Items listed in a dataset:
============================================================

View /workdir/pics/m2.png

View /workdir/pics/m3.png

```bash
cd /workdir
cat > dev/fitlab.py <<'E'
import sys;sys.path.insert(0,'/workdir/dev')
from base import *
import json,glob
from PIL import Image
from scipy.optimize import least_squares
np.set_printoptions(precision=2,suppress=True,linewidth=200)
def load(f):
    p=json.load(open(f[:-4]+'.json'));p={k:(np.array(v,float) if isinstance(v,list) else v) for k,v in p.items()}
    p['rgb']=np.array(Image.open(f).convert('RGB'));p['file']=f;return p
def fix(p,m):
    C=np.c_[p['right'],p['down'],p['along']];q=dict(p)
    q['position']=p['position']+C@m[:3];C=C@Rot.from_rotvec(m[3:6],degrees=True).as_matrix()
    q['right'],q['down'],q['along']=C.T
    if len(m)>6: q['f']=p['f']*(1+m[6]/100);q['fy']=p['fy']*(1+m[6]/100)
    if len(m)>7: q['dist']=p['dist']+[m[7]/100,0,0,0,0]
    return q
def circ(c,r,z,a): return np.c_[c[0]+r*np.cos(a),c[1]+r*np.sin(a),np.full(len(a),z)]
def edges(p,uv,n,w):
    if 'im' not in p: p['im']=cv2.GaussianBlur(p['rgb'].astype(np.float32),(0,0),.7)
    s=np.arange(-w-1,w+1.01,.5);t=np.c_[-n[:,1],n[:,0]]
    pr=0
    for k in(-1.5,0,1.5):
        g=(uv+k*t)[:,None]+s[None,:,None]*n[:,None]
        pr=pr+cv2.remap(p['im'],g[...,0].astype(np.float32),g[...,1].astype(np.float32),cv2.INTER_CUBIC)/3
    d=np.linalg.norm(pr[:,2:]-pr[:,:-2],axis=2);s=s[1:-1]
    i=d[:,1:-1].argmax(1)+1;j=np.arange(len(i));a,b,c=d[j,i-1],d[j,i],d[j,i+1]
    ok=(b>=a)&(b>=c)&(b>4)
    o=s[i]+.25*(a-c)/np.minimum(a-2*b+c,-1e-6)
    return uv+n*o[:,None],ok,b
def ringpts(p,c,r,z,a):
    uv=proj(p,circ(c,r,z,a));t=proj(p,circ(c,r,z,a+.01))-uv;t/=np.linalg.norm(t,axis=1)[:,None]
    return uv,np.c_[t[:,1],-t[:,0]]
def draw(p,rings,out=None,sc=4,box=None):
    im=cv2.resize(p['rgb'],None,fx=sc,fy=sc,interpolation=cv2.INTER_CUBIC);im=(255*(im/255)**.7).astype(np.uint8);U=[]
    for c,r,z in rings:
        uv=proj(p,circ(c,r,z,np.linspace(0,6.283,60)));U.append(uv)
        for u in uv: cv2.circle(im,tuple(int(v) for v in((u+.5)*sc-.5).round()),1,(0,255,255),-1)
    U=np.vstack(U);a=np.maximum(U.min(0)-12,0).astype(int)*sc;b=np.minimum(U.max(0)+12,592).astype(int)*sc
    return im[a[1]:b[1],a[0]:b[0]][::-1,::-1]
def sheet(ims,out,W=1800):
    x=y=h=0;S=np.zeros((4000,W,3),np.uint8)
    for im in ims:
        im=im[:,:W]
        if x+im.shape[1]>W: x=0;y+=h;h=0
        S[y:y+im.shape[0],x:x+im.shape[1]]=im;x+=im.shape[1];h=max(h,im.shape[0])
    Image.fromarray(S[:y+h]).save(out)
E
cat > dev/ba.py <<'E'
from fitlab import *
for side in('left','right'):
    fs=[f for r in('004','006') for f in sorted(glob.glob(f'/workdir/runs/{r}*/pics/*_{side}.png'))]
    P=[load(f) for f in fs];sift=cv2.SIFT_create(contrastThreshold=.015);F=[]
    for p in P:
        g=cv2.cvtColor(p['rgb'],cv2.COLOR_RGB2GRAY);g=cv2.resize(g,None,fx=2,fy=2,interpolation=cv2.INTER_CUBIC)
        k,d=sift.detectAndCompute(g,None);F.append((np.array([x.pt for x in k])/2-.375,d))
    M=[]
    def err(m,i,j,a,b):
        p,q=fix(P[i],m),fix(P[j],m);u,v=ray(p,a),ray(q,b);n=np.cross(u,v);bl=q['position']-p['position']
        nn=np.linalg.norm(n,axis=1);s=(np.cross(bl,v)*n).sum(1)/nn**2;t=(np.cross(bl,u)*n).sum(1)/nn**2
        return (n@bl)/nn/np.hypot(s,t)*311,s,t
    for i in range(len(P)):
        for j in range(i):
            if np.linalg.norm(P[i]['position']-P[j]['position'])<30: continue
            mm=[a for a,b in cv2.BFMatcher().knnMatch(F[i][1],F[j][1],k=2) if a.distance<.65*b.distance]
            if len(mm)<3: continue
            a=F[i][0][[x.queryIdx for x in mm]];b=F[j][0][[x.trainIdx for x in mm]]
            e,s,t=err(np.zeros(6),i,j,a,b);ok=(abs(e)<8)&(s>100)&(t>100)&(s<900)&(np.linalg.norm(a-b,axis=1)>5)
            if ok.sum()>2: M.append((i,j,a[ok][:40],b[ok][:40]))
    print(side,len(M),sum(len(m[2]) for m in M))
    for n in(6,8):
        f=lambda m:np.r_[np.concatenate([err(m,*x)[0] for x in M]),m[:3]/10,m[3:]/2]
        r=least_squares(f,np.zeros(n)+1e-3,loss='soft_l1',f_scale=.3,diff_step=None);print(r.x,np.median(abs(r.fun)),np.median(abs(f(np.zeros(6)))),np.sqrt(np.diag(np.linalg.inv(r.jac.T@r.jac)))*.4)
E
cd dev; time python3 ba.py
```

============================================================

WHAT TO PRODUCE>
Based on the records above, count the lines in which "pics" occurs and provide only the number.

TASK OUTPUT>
3